HOVON HO902 NHL
Main info
- Identificatie:
- HO902 NHL
- Sponsor:
- HOVON
- Working group party:
- Lymphoma
- Age:
- >= 18
- Stadium:
- 1st lijn
- Echelon:
- Level D
- Included patients:
-
250(of 250)
- Active sites:
-
55(of 62)
- Title:
A national study for blood based response monitoring of newly diagnosed aggressive B-cell lymphoma (DLBCL and HGBCL) patients
Timeline
Flow
Details
- Phase:
- Observational Prospective
- Monitoring Type:
- Objectives:
The primary objective is to obtain LB samples to develop a reliable blood based assay that identifies primary refractory and early relapsing patients, thus enabling clinical interventional trial in the near future.
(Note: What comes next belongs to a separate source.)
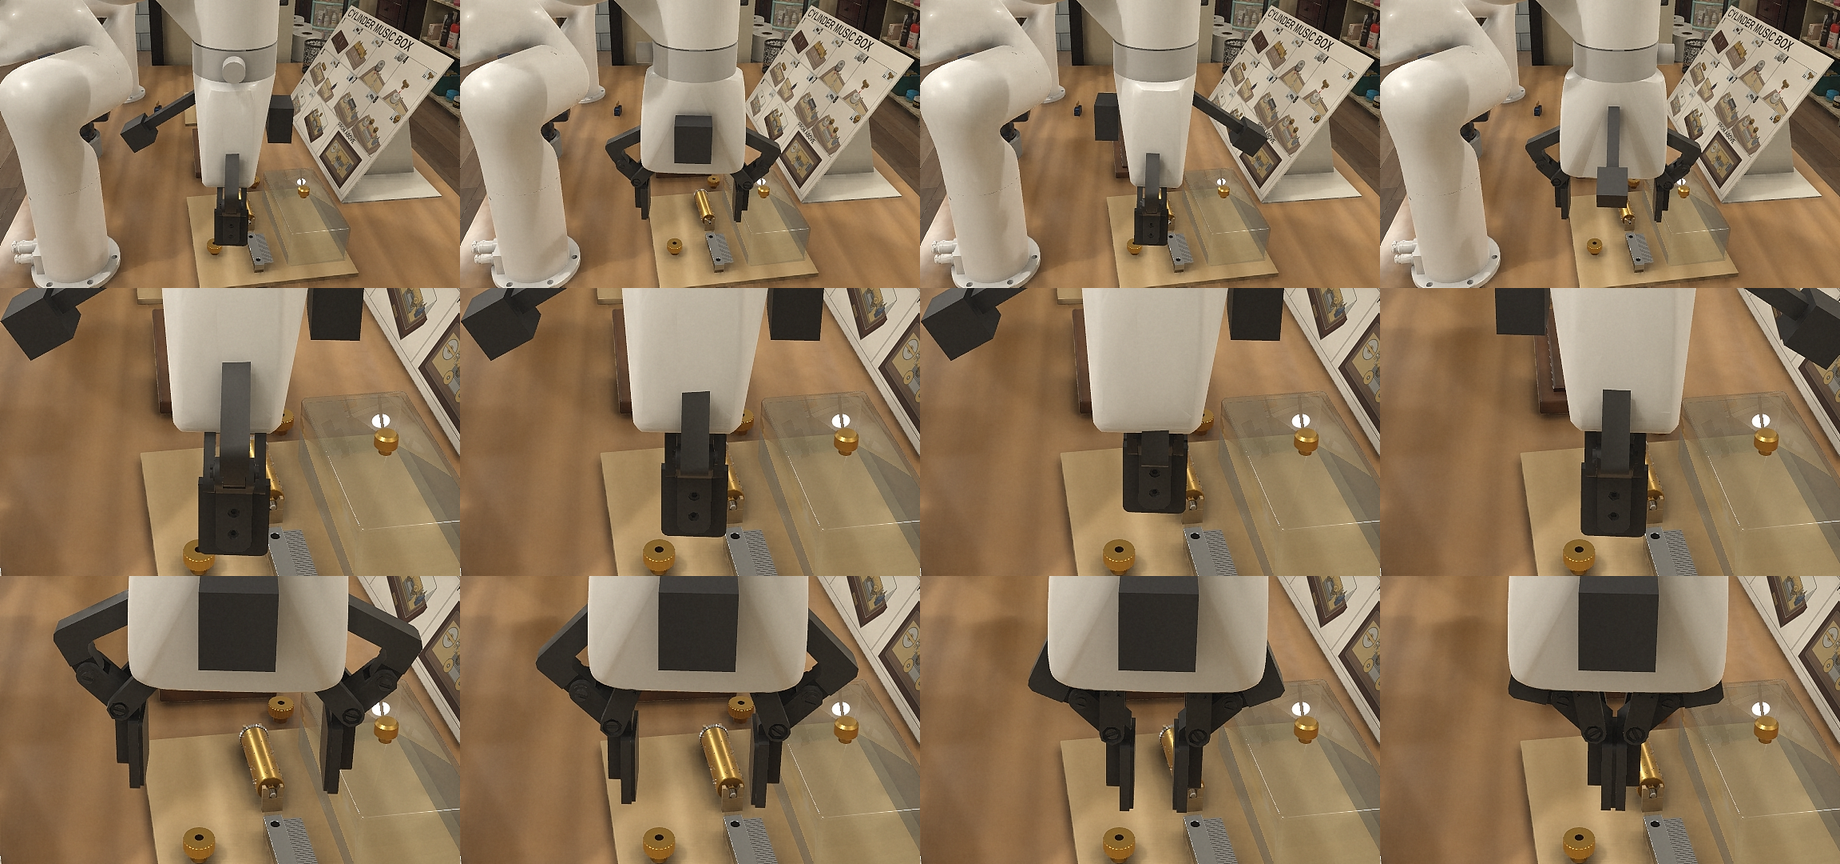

The secondary objectives are to collect clinical data and pre-treatment tissue samples to allow for determining molecular profiles and to allow for correlation to the blood based assay.
Eligibility
- Inclusion Criteria:
- Patients diagnosed with newly diagnosed DLBCL (including HGBCL-NOS and HGBCL-DH) according to WHO classification 2016
- Ann Arbor stage II-IV
- Patients intended to be treated with 6 cycles R-CHOP (or DA-EPOCH-R) as first-line treatment (successive inclusion in HOVON 151 or HOVON 152 is possible)
- Age ≥ 18 years
- Exclusion Criteria:
- Patients with limited stage I,II disease planned to receive 3 cycles of R-CHOP + radiotherapy, or 4 x R-CHOP+ 2R
Registration Details
Eligible patients should be registered before start of treatment. Patients need to be registered at the HOVON Data Center by one of the following options:
- HOVON Data Center registration database (www.hovon.nl). Account for registration and a registration manual can be requested at HOVON Data Center.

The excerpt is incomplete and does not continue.